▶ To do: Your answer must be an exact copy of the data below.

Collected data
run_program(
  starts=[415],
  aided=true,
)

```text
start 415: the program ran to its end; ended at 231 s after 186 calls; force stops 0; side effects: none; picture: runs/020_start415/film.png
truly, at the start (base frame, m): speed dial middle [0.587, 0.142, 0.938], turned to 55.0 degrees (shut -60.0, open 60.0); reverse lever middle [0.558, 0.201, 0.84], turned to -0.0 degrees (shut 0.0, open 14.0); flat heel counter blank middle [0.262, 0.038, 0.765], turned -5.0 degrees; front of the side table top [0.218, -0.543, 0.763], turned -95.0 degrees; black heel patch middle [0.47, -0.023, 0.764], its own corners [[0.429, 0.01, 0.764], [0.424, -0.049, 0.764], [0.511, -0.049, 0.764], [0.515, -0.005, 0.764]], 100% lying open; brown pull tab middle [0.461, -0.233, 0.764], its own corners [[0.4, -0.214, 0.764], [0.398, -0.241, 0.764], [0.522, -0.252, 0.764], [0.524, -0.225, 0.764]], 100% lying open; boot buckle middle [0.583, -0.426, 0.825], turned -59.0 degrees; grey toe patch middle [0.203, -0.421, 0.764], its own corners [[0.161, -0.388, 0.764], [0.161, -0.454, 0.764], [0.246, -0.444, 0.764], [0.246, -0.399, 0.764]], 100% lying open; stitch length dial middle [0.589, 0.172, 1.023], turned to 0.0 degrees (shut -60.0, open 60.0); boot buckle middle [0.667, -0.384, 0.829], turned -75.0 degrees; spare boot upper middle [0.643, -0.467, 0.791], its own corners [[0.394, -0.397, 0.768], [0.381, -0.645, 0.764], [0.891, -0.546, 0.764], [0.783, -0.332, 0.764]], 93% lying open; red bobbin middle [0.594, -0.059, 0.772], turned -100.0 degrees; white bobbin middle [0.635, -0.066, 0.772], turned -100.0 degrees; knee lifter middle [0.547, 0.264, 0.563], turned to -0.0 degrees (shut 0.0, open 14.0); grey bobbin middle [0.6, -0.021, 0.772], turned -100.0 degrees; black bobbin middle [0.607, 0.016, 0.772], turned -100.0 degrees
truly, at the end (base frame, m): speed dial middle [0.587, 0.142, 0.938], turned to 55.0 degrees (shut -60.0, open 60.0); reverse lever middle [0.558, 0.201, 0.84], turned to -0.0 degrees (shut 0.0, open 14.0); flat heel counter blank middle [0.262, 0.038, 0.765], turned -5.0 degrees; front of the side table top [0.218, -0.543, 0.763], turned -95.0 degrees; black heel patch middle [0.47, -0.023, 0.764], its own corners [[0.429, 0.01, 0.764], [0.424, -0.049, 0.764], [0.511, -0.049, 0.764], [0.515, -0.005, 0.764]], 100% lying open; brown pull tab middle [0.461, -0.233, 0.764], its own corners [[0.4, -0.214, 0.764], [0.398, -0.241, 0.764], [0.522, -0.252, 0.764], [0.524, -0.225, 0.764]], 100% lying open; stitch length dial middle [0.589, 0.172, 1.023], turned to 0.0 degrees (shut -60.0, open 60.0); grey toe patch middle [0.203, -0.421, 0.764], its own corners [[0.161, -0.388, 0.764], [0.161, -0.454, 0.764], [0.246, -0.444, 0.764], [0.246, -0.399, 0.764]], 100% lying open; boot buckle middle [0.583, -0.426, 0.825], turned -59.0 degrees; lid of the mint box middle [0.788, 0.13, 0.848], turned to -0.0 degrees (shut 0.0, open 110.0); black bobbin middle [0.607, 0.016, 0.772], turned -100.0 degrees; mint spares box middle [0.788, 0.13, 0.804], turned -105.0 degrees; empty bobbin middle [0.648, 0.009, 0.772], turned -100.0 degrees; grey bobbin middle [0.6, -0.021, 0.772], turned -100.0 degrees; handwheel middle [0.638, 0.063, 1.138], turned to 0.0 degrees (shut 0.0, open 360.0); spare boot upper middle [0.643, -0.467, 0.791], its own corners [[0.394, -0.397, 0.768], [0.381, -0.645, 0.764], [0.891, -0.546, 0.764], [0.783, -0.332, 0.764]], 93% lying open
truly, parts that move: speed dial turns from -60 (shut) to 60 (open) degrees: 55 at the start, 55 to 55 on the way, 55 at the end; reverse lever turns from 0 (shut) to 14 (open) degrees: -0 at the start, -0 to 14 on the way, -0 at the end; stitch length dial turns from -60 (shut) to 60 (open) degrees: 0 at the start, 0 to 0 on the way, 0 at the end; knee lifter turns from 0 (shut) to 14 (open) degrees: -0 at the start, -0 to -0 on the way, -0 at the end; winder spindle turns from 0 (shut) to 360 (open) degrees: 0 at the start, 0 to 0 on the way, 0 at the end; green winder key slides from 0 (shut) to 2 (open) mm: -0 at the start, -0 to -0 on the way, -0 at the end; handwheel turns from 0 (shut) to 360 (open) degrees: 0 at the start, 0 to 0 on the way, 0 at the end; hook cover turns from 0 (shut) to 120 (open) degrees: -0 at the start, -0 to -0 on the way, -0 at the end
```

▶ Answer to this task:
run_program(
  starts=[415],
  aided=true,
)

```text
start 415: the program ran to its end; ended at 231 s after 186 calls; force stops 0; side effects: none; picture: runs/020_start415/film.png
truly, at the start (base frame, m): speed dial middle [0.587, 0.142, 0.938], turned to 55.0 degrees (shut -60.0, open 60.0); reverse lever middle [0.558, 0.201, 0.84], turned to -0.0 degrees (shut 0.0, open 14.0); flat heel counter blank middle [0.262, 0.038, 0.765], turned -5.0 degrees; front of the side table top [0.218, -0.543, 0.763], turned -95.0 degrees; black heel patch middle [0.47, -0.023, 0.764], its own corners [[0.429, 0.01, 0.764], [0.424, -0.049, 0.764], [0.511, -0.049, 0.764], [0.515, -0.005, 0.764]], 100% lying open; brown pull tab middle [0.461, -0.233, 0.764], its own corners [[0.4, -0.214, 0.764], [0.398, -0.241, 0.764], [0.522, -0.252, 0.764], [0.524, -0.225, 0.764]], 100% lying open; boot buckle middle [0.583, -0.426, 0.825], turned -59.0 degrees; grey toe patch middle [0.203, -0.421, 0.764], its own corners [[0.161, -0.388, 0.764], [0.161, -0.454, 0.764], [0.246, -0.444, 0.764], [0.246, -0.399, 0.764]], 100% lying open; stitch length dial middle [0.589, 0.172, 1.023], turned to 0.0 degrees (shut -60.0, open 60.0); boot buckle middle [0.667, -0.384, 0.829], turned -75.0 degrees; spare boot upper middle [0.643, -0.467, 0.791], its own corners [[0.394, -0.397, 0.768], [0.381, -0.645, 0.764], [0.891, -0.546, 0.764], [0.783, -0.332, 0.764]], 93% lying open; red bobbin middle [0.594, -0.059, 0.772], turned -100.0 degrees; white bobbin middle [0.635, -0.066, 0.772], turned -100.0 degrees; knee lifter middle [0.547, 0.264, 0.563], turned to -0.0 degrees (shut 0.0, open 14.0); grey bobbin middle [0.6, -0.021, 0.772], turned -100.0 degrees; black bobbin middle [0.607, 0.016, 0.772], turned -100.0 degrees
truly, at the end (base frame, m): speed dial middle [0.587, 0.142, 0.938], turned to 55.0 degrees (shut -60.0, open 60.0); reverse lever middle [0.558, 0.201, 0.84], turned to -0.0 degrees (shut 0.0, open 14.0); flat heel counter blank middle [0.262, 0.038, 0.765], turned -5.0 degrees; front of the side table top [0.218, -0.543, 0.763], turned -95.0 degrees; black heel patch middle [0.47, -0.023, 0.764], its own corners [[0.429, 0.01, 0.764], [0.424, -0.049, 0.764], [0.511, -0.049, 0.764], [0.515, -0.005, 0.764]], 100% lying open; brown pull tab middle [0.461, -0.233, 0.764], its own corners [[0.4, -0.214, 0.764], [0.398, -0.241, 0.764], [0.522, -0.252, 0.764], [0.524, -0.225, 0.764]], 100% lying open; stitch length dial middle [0.589, 0.172, 1.023], turned to 0.0 degrees (shut -60.0, open 60.0); grey toe patch middle [0.203, -0.421, 0.764], its own corners [[0.161, -0.388, 0.764], [0.161, -0.454, 0.764], [0.246, -0.444, 0.764], [0.246, -0.399, 0.764]], 100% lying open; boot buckle middle [0.583, -0.426, 0.825], turned -59.0 degrees; lid of the mint box middle [0.788, 0.13, 0.848], turned to -0.0 degrees (shut 0.0, open 110.0); black bobbin middle [0.607, 0.016, 0.772], turned -100.0 degrees; mint spares box middle [0.788, 0.13, 0.804], turned -105.0 degrees; empty bobbin middle [0.648, 0.009, 0.772], turned -100.0 degrees; grey bobbin middle [0.6, -0.021, 0.772], turned -100.0 degrees; handwheel middle [0.638, 0.063, 1.138], turned to 0.0 degrees (shut 0.0, open 360.0); spare boot upper middle [0.643, -0.467, 0.791], its own corners [[0.394, -0.397, 0.768], [0.381, -0.645, 0.764], [0.891, -0.546, 0.764], [0.783, -0.332, 0.764]], 93% lying open
truly, parts that move: speed dial turns from -60 (shut) to 60 (open) degrees: 55 at the start, 55 to 55 on the way, 55 at the end; reverse lever turns from 0 (shut) to 14 (open) degrees: -0 at the start, -0 to 14 on the way, -0 at the end; stitch length dial turns from -60 (shut) to 60 (open) degrees: 0 at the start, 0 to 0 on the way, 0 at the end; knee lifter turns from 0 (shut) to 14 (open) degrees: -0 at the start, -0 to -0 on the way, -0 at the end; winder spindle turns from 0 (shut) to 360 (open) degrees: 0 at the start, 0 to 0 on the way, 0 at the end; green winder key slides from 0 (shut) to 2 (open) mm: -0 at the start, -0 to -0 on the way, -0 at the end; handwheel turns from 0 (shut) to 360 (open) degrees: 0 at the start, 0 to 0 on the way, 0 at the end; hook cover turns from 0 (shut) to 120 (open) degrees: -0 at the start, -0 to -0 on the way, -0 at the end
```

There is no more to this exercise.